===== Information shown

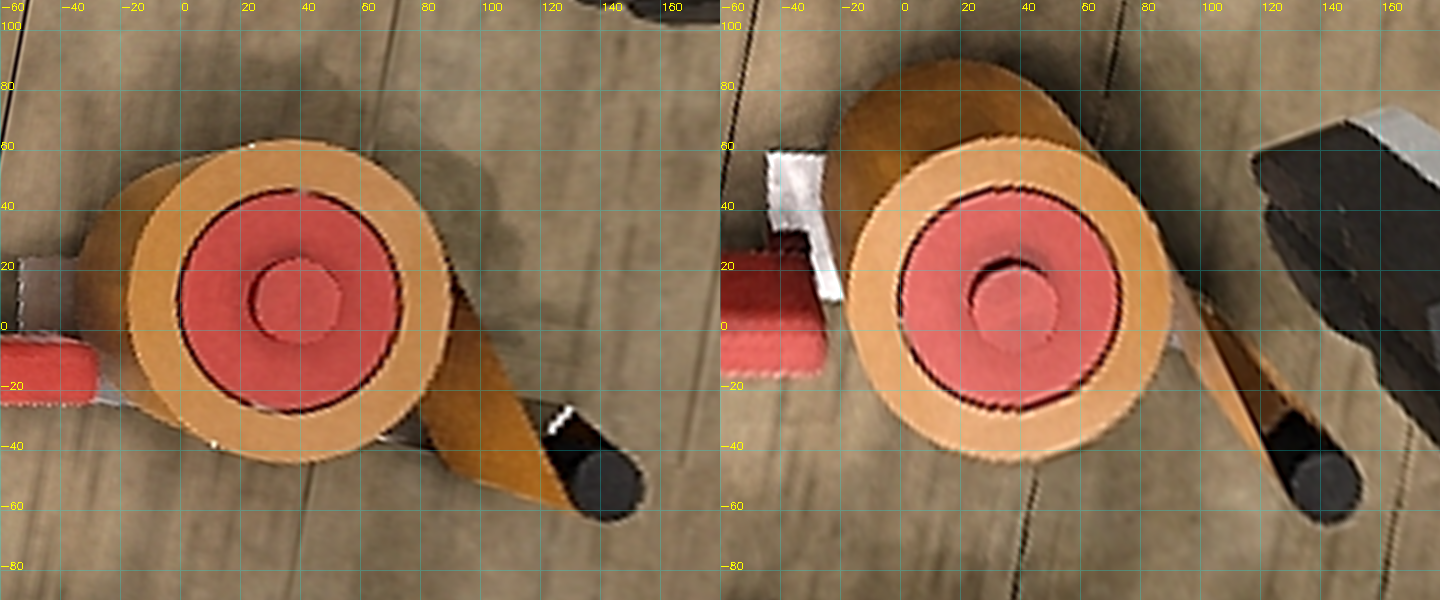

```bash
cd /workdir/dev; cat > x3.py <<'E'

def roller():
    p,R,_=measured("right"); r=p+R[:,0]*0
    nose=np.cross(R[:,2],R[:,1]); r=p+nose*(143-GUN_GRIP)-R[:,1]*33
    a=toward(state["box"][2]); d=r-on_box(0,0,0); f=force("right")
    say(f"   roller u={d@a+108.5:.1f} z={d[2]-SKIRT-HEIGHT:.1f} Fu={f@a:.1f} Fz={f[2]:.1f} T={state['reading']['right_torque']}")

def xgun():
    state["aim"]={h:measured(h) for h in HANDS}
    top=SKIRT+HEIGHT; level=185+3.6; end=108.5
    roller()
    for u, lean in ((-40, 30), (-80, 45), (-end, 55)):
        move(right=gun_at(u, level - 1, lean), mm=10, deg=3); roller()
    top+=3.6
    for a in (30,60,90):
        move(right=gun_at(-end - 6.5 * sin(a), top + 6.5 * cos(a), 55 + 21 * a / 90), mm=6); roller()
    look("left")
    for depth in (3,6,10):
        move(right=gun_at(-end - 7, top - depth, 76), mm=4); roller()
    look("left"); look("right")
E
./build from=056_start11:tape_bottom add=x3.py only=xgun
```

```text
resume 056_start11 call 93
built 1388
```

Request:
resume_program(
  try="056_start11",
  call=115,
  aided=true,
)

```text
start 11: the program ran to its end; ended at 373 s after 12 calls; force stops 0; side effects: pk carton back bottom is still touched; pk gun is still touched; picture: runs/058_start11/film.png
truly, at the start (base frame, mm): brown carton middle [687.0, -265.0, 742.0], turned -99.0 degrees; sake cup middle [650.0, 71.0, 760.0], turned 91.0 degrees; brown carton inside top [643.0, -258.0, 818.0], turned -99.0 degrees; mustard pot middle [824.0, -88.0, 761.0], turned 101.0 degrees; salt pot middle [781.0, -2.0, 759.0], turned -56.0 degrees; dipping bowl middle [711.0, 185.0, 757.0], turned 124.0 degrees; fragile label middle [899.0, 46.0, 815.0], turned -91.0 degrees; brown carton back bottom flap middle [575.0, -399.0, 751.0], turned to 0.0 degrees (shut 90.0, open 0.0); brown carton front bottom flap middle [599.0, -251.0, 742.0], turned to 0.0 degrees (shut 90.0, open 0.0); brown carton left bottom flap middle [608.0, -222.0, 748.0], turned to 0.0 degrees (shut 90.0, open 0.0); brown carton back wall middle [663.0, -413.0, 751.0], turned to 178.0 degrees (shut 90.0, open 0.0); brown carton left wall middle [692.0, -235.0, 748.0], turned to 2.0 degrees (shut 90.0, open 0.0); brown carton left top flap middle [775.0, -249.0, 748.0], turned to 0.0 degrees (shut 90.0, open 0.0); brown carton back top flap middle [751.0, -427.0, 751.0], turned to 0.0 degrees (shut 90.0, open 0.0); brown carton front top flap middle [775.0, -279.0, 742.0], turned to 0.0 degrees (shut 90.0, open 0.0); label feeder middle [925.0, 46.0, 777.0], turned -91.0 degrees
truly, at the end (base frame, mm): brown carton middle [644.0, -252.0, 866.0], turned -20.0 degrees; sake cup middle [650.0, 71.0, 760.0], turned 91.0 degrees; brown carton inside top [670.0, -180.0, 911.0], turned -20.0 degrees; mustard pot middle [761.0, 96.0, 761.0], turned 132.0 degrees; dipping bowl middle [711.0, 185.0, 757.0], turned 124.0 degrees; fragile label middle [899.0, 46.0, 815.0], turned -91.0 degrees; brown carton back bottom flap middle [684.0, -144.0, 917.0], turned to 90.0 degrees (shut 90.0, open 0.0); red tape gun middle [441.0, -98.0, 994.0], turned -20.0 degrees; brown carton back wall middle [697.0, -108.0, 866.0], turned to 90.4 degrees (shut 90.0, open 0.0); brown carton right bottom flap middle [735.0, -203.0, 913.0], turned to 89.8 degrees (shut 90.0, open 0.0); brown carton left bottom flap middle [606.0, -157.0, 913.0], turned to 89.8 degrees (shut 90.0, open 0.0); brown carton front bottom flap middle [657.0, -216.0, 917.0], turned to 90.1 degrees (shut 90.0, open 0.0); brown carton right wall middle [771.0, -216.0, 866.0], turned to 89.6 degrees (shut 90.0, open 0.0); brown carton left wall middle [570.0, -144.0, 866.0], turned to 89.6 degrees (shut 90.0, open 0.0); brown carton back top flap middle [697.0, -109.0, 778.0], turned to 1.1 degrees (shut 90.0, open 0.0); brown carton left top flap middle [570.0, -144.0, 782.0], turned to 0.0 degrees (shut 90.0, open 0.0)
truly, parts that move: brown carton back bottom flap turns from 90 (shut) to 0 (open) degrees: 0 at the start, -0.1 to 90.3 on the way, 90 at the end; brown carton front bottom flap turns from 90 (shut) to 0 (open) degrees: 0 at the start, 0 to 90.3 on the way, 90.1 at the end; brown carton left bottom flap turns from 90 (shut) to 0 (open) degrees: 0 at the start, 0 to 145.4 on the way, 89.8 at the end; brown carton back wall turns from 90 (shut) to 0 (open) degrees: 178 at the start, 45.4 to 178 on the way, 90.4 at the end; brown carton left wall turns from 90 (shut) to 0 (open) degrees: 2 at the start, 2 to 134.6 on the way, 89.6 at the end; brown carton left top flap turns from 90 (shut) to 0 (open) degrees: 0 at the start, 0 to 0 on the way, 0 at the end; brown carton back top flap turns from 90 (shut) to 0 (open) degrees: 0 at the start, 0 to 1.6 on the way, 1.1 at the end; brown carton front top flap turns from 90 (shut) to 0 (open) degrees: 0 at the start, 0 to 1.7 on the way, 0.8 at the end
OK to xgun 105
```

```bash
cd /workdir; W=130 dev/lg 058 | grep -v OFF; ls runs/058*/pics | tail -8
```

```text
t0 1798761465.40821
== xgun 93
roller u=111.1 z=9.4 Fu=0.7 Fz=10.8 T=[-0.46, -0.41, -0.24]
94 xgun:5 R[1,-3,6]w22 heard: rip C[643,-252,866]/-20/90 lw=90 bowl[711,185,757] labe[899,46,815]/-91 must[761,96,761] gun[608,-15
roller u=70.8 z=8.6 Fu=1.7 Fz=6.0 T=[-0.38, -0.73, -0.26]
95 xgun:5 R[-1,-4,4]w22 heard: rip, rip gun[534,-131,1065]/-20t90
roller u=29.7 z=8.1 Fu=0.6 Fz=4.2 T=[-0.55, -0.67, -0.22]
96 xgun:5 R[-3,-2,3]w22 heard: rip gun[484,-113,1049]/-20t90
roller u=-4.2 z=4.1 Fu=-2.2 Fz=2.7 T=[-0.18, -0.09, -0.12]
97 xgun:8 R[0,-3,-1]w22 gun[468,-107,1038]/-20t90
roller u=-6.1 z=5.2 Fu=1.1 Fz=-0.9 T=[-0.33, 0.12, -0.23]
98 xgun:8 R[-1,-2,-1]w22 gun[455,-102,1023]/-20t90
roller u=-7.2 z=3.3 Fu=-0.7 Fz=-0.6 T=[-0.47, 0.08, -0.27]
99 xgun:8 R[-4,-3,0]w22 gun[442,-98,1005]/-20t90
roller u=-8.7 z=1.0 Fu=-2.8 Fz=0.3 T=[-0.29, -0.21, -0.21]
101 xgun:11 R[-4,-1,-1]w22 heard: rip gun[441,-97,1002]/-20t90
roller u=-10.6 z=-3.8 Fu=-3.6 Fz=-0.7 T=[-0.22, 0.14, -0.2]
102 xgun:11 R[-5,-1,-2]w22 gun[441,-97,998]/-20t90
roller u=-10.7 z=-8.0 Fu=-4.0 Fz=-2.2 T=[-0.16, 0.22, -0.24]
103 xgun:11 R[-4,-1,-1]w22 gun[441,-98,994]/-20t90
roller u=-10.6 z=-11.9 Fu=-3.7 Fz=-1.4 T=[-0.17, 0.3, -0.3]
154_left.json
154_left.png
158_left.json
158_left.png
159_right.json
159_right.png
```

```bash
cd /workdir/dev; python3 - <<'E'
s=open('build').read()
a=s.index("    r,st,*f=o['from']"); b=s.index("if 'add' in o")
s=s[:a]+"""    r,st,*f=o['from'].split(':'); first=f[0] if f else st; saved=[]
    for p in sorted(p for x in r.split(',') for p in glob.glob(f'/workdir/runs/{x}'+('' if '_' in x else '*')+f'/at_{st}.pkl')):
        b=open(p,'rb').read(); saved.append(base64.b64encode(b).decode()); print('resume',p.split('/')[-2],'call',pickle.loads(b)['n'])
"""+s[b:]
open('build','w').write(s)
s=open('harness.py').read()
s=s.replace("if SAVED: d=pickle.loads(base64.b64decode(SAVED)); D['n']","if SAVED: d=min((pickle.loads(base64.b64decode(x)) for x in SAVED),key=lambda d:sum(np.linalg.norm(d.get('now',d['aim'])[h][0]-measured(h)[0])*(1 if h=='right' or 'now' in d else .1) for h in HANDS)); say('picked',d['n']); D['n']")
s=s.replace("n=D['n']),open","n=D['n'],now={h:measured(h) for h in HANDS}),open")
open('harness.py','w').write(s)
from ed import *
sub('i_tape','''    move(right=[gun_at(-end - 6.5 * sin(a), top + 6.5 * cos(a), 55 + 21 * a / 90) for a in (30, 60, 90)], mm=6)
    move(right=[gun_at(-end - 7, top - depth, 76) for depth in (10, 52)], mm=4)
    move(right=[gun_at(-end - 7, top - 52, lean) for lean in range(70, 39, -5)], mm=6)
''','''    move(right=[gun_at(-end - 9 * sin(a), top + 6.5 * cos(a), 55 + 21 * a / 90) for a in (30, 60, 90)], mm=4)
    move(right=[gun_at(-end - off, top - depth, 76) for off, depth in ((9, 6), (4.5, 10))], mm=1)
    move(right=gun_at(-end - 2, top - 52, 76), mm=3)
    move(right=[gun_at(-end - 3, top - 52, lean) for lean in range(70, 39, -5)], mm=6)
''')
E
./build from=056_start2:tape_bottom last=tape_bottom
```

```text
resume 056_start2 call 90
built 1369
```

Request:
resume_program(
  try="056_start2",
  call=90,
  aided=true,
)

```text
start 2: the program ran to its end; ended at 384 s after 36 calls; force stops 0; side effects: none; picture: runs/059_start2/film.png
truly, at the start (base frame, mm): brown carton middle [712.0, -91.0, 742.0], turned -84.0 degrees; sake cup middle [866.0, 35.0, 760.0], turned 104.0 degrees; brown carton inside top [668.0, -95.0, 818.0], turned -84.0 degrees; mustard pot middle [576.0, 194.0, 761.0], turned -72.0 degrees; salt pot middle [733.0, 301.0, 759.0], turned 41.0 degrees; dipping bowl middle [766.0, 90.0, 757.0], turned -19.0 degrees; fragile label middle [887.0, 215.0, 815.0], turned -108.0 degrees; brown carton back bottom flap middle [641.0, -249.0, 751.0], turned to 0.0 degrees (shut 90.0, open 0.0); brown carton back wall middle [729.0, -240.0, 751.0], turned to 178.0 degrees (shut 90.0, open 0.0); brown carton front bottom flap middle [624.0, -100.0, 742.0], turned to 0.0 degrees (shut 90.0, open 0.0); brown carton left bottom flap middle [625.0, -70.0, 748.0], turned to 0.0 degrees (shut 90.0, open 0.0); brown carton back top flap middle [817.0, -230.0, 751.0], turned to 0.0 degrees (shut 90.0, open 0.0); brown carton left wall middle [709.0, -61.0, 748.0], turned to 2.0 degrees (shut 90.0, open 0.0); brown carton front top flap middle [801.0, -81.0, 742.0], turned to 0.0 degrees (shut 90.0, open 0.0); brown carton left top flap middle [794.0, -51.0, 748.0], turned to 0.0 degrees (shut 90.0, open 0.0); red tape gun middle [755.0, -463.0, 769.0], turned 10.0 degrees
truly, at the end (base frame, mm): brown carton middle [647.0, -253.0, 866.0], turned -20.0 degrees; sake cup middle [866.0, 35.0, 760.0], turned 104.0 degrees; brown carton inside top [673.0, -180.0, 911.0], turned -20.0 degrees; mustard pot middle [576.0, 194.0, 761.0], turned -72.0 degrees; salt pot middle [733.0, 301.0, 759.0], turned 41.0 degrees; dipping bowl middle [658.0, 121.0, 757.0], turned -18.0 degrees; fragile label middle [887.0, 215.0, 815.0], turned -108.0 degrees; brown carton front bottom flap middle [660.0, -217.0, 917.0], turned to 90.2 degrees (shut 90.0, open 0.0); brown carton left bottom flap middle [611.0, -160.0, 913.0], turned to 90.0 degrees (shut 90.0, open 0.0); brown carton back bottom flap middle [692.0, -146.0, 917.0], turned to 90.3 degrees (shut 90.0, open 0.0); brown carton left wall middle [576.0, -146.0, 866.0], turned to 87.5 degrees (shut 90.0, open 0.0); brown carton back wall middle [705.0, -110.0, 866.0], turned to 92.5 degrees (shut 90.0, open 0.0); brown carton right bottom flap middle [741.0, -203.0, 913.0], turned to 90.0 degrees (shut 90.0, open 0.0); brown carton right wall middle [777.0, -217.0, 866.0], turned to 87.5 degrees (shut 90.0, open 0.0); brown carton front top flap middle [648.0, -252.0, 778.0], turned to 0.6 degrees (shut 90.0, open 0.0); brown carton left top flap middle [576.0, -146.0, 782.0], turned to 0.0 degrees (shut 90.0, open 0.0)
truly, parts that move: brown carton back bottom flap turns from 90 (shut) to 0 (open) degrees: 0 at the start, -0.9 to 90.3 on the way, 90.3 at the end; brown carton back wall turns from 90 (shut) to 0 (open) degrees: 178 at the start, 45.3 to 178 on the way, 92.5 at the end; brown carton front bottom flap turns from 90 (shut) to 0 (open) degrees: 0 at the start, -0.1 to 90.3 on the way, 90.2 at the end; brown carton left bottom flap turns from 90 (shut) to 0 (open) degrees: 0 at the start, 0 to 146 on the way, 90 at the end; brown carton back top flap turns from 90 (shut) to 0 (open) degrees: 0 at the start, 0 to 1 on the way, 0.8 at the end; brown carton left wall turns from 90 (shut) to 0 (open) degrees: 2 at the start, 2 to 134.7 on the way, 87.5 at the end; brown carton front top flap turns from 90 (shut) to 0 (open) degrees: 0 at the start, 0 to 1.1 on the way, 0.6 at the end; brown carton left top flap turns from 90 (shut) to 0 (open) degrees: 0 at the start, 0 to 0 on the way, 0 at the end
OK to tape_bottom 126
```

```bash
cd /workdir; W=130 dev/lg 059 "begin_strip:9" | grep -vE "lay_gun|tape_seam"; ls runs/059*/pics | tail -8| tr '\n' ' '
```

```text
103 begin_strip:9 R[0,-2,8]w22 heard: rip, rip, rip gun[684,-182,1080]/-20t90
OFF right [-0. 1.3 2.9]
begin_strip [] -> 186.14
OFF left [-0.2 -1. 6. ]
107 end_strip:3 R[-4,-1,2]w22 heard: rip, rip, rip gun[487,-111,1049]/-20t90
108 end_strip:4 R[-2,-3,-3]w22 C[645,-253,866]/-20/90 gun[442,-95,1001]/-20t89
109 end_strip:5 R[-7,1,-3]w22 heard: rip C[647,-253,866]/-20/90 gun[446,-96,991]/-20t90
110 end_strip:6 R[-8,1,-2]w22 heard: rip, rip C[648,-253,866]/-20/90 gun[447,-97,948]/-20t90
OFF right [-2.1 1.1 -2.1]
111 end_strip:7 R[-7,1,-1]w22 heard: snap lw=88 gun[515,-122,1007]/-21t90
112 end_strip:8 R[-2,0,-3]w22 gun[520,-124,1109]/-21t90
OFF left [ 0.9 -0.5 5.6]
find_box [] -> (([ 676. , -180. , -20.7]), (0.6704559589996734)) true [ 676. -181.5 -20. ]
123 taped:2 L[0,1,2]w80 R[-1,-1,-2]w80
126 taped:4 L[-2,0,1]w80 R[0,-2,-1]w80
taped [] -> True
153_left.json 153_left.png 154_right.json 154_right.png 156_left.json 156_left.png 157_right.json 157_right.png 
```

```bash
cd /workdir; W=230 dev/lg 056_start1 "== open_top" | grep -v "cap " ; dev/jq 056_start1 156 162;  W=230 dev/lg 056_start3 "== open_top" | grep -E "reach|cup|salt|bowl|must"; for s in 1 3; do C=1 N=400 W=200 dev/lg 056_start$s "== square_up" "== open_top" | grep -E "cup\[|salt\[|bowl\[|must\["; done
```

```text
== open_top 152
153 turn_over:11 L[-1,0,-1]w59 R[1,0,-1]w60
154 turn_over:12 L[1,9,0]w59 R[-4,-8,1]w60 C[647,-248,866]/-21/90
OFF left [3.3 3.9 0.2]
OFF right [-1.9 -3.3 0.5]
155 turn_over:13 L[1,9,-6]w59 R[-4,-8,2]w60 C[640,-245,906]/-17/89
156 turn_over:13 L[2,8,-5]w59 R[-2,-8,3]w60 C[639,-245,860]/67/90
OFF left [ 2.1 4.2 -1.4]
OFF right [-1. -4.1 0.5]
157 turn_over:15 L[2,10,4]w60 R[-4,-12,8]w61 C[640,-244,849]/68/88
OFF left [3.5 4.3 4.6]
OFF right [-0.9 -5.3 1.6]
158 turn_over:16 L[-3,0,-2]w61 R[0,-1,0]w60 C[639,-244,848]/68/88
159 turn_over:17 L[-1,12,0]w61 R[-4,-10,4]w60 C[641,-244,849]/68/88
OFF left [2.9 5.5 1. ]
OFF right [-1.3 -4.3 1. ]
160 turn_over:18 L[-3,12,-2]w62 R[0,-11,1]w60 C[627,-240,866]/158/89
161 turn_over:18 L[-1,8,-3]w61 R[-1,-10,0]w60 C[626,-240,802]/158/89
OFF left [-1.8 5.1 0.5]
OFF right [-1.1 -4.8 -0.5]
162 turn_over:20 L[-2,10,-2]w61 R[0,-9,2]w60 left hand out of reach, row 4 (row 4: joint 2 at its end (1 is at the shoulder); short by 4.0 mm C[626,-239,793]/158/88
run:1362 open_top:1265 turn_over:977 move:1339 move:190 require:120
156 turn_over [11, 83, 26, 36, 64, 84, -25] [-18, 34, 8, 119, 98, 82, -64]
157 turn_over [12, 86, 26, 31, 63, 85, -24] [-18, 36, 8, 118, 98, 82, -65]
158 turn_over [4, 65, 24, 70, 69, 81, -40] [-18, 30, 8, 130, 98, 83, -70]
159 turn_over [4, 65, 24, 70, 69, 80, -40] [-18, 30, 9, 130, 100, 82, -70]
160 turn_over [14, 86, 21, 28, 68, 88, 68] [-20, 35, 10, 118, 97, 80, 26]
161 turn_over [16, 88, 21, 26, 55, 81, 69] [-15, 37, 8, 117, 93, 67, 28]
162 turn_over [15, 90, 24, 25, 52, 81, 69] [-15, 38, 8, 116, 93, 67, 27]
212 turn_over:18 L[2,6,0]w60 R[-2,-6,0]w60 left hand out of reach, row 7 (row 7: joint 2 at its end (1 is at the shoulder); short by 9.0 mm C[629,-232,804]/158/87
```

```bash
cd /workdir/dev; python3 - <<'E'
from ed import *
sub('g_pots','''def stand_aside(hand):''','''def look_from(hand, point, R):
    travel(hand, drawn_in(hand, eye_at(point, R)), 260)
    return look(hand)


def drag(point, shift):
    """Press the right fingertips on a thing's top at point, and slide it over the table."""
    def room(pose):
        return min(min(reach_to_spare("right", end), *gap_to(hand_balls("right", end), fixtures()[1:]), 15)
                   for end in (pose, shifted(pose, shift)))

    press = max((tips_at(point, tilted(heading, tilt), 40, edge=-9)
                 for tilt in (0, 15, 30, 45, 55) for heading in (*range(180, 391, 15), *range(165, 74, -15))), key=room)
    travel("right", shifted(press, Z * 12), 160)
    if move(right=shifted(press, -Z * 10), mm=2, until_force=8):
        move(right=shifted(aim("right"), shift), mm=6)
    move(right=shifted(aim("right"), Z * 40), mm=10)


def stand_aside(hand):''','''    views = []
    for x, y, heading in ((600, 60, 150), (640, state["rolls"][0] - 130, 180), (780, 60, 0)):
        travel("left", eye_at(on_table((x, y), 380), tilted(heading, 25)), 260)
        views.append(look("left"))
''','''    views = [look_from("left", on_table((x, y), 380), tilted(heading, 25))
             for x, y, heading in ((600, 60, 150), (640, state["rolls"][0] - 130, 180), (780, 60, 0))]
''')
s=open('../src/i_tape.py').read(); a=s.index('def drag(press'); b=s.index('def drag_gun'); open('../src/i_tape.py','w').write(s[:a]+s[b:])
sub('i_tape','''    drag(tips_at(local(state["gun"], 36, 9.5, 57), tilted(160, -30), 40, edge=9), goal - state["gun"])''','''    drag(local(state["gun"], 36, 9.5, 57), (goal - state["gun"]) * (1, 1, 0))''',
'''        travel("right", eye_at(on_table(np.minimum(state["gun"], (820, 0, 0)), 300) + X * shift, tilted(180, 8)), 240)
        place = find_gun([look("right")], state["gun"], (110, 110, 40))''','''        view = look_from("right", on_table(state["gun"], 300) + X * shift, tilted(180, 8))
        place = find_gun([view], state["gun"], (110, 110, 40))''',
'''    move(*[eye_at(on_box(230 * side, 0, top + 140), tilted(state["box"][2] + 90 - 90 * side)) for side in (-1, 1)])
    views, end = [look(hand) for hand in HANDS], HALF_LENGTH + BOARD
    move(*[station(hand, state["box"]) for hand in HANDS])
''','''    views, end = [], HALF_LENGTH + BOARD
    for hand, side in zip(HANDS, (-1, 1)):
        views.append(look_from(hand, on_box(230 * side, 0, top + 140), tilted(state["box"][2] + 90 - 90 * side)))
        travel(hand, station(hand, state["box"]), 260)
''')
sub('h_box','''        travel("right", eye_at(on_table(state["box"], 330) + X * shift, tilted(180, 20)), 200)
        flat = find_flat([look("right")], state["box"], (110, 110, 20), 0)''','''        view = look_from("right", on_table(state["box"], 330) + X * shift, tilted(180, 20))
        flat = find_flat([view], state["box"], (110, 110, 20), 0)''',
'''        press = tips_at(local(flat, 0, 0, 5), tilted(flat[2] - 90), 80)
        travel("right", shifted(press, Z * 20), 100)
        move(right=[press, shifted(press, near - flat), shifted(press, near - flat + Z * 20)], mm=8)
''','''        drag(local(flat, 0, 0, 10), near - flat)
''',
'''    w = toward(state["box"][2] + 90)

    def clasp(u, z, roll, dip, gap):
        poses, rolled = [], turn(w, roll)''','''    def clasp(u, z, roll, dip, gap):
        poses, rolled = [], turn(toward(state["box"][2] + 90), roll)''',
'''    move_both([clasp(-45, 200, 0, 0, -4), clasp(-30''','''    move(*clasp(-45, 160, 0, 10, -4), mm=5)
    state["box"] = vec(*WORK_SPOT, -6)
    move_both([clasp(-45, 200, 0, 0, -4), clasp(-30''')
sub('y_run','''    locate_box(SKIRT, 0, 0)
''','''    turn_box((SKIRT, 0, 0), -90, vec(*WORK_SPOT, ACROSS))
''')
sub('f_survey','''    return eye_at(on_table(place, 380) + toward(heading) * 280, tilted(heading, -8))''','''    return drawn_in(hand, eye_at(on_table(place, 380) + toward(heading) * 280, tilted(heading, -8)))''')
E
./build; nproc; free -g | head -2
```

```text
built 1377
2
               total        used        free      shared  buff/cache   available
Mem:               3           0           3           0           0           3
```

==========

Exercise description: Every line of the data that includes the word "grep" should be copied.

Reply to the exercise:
cd /workdir; W=130 dev/lg 058 | grep -v OFF; ls runs/058*/pics | tail -8
cd /workdir; W=130 dev/lg 059 "begin_strip:9" | grep -vE "lay_gun|tape_seam"; ls runs/059*/pics | tail -8| tr '\n' ' '
cd /workdir; W=230 dev/lg 056_start1 "== open_top" | grep -v "cap " ; dev/jq 056_start1 156 162;  W=230 dev/lg 056_start3 "== open_top" | grep -E "reach|cup|salt|bowl|must"; for s in 1 3; do C=1 N=400 W=200 dev/lg 056_start$s "== square_up" "== open_top" | grep -E "cup\[|salt\[|bowl\[|must\["; done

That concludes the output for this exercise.